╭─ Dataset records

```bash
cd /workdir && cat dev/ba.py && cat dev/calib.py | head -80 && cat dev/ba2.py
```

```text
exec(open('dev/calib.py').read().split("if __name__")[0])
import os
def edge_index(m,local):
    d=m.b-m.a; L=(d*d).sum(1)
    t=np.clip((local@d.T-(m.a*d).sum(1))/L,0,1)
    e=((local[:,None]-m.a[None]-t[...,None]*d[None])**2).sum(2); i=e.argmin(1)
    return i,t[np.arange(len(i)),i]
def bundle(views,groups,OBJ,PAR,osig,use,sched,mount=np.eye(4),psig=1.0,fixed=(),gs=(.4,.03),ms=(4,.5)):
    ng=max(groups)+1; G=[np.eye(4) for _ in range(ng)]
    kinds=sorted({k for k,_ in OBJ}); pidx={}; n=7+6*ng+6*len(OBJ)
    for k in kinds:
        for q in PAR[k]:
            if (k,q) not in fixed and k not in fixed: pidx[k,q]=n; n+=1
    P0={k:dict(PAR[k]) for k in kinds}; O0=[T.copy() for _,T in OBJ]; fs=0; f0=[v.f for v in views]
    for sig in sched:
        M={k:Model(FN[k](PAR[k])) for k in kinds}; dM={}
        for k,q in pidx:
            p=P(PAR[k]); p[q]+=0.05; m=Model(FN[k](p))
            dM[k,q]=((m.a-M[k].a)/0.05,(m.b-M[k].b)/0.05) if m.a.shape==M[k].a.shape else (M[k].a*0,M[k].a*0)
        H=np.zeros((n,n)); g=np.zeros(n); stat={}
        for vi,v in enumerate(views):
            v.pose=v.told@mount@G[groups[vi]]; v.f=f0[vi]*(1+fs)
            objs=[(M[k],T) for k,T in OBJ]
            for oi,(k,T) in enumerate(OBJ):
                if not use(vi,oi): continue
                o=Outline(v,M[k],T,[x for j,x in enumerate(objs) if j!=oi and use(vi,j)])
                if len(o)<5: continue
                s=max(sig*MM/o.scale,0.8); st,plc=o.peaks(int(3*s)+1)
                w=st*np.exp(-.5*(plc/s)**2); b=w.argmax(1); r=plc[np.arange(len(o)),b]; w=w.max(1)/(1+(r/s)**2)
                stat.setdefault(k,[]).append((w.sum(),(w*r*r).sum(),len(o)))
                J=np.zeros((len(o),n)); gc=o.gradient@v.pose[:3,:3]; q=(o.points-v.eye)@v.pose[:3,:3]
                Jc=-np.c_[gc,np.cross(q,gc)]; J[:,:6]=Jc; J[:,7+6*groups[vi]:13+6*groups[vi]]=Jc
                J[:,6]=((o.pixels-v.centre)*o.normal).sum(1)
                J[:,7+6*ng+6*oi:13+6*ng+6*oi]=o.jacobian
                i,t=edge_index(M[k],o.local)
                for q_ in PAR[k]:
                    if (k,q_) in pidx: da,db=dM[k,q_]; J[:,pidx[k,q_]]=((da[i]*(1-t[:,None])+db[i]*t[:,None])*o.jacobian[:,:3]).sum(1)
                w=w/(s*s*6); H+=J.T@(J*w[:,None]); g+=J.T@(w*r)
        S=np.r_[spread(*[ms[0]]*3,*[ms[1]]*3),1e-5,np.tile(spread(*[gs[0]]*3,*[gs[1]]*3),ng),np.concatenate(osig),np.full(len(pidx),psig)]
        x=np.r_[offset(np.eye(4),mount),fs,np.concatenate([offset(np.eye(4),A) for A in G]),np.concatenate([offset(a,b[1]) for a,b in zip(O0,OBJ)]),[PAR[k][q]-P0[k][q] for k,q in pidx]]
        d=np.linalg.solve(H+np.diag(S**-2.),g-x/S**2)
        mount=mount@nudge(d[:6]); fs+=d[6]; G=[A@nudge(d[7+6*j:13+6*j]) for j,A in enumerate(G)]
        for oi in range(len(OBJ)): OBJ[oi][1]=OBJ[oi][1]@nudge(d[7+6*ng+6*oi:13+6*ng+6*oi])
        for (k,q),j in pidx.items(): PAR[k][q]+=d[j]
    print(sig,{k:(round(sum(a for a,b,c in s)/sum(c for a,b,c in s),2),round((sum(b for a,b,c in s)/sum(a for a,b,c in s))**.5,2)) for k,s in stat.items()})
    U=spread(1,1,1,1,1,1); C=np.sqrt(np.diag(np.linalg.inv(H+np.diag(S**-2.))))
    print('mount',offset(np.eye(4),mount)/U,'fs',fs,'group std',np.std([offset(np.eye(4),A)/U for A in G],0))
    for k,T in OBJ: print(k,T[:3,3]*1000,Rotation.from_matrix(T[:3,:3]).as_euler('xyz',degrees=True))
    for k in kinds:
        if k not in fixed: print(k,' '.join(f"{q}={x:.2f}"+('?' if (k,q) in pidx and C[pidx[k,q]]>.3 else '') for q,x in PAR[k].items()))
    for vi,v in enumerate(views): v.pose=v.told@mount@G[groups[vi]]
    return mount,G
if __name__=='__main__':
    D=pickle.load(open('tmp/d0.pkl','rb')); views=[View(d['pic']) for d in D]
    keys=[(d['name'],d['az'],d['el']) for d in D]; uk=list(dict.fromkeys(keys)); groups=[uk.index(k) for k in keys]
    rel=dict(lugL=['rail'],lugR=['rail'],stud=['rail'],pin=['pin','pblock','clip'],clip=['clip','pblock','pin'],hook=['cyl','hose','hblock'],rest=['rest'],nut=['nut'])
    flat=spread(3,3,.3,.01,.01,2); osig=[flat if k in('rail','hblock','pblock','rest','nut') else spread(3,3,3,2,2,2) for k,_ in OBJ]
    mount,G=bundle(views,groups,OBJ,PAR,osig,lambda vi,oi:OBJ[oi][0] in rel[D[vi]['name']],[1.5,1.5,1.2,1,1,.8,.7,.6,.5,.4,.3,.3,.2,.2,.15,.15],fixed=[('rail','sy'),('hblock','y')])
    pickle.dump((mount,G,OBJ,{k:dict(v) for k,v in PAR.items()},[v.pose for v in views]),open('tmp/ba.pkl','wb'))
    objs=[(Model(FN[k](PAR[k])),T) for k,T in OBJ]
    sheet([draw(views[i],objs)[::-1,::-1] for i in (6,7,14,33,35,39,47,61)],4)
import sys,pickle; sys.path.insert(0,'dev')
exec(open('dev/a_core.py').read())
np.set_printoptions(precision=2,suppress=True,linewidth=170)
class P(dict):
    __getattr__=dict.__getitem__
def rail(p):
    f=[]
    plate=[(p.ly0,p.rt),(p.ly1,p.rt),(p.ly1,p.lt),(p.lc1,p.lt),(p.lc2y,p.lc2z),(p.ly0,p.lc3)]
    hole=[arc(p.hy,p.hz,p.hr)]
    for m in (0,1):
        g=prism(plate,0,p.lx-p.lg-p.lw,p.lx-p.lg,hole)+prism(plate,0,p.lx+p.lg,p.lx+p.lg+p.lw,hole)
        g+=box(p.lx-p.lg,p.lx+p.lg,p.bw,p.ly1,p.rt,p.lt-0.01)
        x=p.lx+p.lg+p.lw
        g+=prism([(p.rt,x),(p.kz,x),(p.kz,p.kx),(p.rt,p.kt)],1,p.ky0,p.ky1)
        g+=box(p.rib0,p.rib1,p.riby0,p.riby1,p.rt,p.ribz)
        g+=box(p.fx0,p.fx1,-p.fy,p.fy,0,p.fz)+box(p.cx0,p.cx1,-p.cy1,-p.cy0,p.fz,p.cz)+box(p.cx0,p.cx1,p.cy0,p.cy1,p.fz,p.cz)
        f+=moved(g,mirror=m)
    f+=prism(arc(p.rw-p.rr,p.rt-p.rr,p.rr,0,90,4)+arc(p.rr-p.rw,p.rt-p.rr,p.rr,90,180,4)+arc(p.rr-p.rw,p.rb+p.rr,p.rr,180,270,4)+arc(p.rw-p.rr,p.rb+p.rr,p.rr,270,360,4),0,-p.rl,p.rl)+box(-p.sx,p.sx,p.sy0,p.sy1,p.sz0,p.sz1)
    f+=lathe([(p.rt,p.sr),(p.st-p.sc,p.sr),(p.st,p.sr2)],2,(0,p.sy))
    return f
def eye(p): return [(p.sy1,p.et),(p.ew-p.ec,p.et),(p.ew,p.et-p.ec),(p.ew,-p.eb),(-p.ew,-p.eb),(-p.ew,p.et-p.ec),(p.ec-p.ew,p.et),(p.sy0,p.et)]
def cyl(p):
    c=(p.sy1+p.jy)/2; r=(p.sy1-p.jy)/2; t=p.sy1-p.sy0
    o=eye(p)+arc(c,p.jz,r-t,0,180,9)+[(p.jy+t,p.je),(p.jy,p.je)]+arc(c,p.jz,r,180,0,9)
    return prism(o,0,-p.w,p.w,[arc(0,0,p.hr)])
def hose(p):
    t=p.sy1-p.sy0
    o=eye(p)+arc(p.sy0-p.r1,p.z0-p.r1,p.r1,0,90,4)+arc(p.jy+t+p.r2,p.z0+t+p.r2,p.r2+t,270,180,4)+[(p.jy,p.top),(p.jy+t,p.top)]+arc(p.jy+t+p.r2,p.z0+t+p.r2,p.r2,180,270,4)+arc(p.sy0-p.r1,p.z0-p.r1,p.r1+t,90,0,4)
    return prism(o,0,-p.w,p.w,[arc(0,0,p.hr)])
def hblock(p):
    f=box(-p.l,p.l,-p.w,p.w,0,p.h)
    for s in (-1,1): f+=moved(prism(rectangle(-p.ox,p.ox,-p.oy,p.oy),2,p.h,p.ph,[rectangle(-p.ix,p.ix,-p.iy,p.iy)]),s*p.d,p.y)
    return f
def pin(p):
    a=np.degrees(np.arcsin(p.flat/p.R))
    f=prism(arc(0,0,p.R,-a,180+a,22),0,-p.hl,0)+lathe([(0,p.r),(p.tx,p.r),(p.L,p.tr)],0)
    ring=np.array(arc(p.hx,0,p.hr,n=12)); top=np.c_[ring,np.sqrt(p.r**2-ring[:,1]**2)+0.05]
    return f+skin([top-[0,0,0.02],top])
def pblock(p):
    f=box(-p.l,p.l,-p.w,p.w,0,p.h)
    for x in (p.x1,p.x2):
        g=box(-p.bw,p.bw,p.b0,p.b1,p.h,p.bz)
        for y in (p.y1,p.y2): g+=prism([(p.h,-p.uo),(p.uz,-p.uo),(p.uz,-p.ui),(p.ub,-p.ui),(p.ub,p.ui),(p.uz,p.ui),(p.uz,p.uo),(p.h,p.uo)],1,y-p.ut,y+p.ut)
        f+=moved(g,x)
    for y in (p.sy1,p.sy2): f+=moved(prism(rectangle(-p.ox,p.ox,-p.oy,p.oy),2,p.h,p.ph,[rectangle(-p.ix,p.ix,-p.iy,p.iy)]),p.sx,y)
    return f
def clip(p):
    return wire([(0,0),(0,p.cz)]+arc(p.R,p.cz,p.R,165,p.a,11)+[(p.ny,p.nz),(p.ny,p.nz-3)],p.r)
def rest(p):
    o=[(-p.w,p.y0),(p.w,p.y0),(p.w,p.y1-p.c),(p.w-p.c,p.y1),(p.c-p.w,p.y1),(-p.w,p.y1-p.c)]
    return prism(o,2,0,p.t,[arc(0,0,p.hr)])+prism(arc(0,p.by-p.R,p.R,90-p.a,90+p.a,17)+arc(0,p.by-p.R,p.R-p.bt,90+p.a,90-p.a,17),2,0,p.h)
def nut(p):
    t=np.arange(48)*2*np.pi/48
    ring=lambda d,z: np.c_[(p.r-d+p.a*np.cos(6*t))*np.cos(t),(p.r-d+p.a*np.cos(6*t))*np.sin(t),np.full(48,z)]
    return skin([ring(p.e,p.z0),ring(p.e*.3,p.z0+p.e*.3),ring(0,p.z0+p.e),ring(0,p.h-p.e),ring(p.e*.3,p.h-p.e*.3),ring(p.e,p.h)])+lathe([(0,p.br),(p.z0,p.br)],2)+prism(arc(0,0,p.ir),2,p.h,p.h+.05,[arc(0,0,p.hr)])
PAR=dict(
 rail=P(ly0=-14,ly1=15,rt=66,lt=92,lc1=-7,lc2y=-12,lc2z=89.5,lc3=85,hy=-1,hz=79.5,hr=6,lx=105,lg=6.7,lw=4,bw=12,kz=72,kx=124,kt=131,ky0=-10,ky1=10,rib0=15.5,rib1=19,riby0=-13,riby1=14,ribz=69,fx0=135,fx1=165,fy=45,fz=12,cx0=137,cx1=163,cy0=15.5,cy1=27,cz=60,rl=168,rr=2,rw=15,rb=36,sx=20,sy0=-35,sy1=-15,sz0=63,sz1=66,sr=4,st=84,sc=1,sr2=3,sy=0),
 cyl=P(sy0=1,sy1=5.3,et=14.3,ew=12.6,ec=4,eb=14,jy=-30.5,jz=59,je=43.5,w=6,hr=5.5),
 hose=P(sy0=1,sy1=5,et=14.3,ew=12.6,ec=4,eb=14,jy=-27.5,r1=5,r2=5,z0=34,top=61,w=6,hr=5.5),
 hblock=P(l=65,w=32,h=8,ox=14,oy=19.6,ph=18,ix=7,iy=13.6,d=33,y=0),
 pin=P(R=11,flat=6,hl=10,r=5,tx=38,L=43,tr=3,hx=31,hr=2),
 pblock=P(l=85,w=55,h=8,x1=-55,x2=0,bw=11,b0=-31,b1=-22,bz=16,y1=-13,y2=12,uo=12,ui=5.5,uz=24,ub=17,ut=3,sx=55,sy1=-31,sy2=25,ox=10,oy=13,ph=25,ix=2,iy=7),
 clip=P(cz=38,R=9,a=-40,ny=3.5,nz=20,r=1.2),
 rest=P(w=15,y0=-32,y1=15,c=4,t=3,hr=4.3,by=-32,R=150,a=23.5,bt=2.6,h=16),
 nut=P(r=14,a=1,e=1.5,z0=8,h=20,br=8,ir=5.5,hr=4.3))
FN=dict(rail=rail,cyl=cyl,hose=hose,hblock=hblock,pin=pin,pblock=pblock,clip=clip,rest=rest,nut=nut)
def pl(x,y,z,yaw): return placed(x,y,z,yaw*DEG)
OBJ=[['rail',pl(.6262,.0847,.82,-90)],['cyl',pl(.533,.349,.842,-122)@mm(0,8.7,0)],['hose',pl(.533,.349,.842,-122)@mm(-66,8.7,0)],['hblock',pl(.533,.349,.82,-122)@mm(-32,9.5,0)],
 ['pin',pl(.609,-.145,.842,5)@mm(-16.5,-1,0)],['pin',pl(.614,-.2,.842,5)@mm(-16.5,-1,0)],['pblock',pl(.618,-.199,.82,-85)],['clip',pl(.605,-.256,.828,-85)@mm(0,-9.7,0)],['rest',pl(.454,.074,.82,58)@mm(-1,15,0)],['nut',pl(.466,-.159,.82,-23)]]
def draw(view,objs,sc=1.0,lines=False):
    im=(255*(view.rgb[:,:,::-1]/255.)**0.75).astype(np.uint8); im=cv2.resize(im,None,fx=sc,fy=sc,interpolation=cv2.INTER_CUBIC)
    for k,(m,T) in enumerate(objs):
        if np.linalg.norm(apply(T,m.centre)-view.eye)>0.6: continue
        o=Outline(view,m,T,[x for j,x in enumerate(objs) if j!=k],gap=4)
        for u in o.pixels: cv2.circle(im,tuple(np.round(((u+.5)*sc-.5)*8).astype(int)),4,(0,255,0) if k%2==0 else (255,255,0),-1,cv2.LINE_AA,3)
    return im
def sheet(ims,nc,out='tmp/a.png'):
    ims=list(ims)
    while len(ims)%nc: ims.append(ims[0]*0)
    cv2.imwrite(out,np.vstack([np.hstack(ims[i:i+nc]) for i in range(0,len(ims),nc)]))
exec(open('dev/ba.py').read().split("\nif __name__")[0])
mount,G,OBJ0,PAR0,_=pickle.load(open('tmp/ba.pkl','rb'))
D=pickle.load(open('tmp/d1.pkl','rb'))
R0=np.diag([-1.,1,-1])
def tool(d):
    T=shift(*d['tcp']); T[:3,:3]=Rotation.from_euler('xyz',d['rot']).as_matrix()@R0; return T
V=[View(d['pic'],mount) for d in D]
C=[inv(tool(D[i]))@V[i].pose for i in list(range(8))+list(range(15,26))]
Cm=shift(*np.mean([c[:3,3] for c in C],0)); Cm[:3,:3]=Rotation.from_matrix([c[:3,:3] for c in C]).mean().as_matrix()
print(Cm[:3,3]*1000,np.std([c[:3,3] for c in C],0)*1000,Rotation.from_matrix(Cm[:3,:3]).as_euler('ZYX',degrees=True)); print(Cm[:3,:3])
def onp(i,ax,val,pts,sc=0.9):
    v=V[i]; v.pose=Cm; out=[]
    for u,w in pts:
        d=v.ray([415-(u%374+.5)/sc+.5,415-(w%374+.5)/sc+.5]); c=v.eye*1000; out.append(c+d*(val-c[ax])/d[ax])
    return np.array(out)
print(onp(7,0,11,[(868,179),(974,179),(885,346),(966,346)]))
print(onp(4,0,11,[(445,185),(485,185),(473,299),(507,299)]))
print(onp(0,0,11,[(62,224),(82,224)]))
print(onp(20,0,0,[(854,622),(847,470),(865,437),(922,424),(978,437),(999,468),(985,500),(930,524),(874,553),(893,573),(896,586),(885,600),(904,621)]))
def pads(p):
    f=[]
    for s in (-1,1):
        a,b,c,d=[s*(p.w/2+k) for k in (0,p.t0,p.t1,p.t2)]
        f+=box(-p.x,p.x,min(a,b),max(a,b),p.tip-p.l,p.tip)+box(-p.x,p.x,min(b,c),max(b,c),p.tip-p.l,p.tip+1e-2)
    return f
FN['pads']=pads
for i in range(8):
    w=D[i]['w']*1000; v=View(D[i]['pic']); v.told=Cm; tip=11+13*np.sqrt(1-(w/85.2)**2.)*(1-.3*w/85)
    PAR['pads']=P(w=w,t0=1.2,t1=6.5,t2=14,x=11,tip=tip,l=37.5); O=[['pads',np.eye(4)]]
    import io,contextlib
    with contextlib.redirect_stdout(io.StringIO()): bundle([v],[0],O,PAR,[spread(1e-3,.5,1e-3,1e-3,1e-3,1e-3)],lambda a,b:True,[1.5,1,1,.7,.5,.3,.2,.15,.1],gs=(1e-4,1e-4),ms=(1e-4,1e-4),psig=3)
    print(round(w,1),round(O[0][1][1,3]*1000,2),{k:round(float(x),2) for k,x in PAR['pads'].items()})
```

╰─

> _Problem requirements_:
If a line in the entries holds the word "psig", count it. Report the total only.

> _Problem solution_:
3